Most of what is known about Roscius emerges from a civil trial where Cicero defended him from suit by a Gaius Fannius Chaerea for 50,000 sesterces. The date of the trial is not well established. Estimates place it between 76 and 68 BC, with the classicist Andrew R. Dyck preferring 72 or 71 BC. Evidence for the date of the trial is focused on at least three things: that Roscius had acquired a farm during a time of economic uncertainty fifteen years before the trial; that Roscius had stopped taking pay for his acting for ten years; and Cicero argued the trial in his youth. Dyck associates the acquisition of the farm with the end of the Social War c. 87 BC and the end of his acting for pay with Roscius' elevation by Sulla to the equestrians c. 82 BC.

The legal dispute centred on the joint ownership between Roscius and Fannius of a slave called Panurgus, who had been bought by Fannius and trained in acting by Roscius. Some fifteen years before the trial, Panurgus had been slain by a third party (a certain Quintus Flavius) and in compensation for Panurgus' death, Roscius had received from that third party a farm. Fannius alleged that Roscius had held the farm, taking all profits from it, for twelve years without his knowledge and thereby misappropriated Fannius' share of compensation for Panurgus' death. According to Fannius, Roscius had already settled with Fannius Fannius for 100,000 sesterces, of which only 50,000 had been paid; Fannius therefore brought suit for the remaining 50,000.

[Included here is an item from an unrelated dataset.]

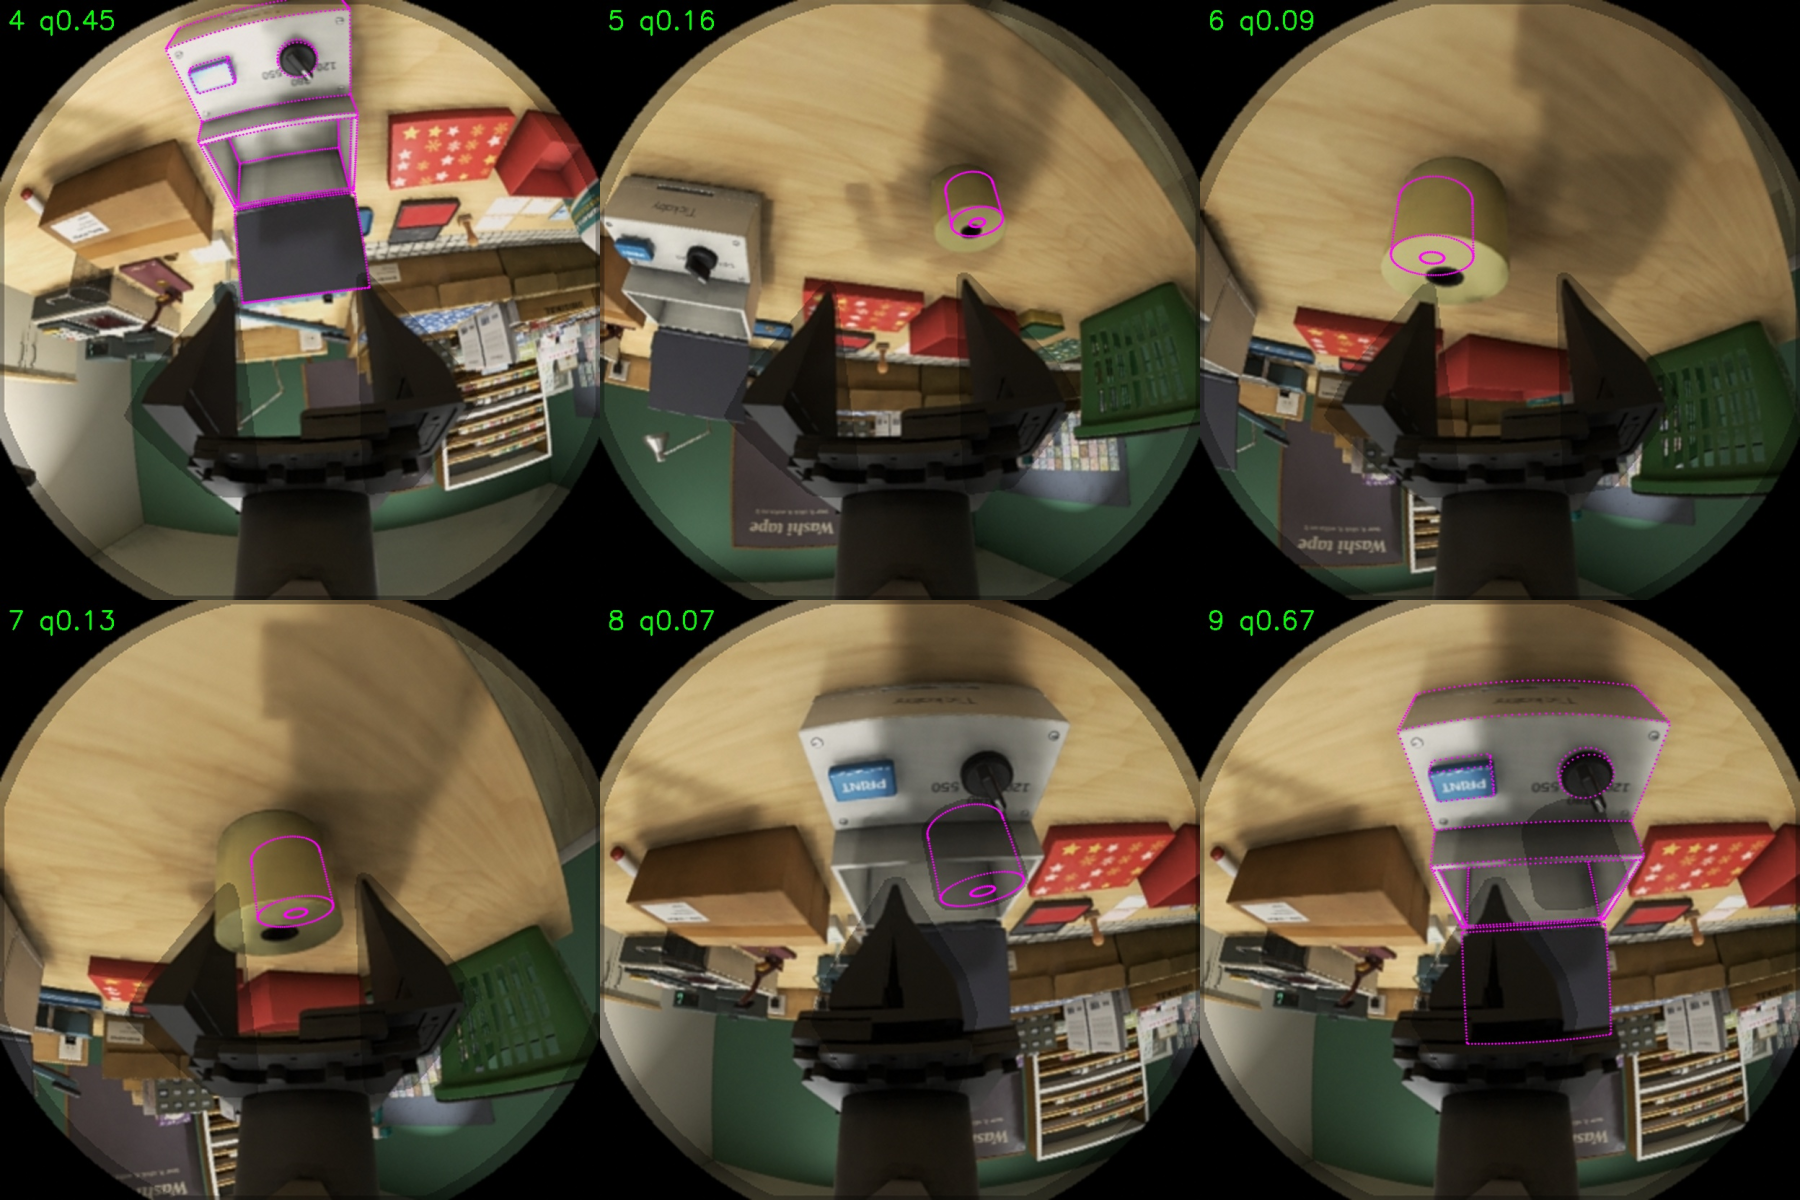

Cicero's speech now called Pro Q. Roscio Comoedo comically played up Roscius' theatrical excellence and made references to well known comedic tropes, also referencing a legend Roscius had been found "sleeping wrapped in the embrace of snake" as an infant. He also argued that Roscius' compensation to Fannius was already sufficient since the value of the farm as it had been received was far less than the already-paid 50,000 sesterces. Cicero also denied the settlement between Fannius and Roscius existed on the grounds of poor documentation.

== Reputation ==

Roscius was so renowned for his talents that his name became a byword for someone who had become highly skilled within their field.

By the Renaissance, Roscius formed the paradigm for dramatic excellence. When Thomas Nashe wanted to praise Edward Alleyn as the best actor of his generation, he called Alleyn a Roscius (Pierce Penniless, 1592); John Downes titled his history of Restoration drama Roscius Anglicanus (1708). David Garrick, the leading English actor of his day, was known as the English Roscius. The African American actor Ira Aldridge, who was born in New York in 1807 and died in Lodz, Poland in 1867, and one of the finest Shakespearean actors of his age, was known as 'The African Roscius'.

== In literature ==

Roscius is mentioned by Hamlet in Act II, Scene II of Shakespeare's tragedy, and in Henry VI, Part 3 Act 5, Scene 6.

In the 1850 novel David Copperfield by Charles Dickens, the character Mr. Barkis calls the title character 'a young Roeshus', the misspelling apparently meant to reflect Barkis' rustic background.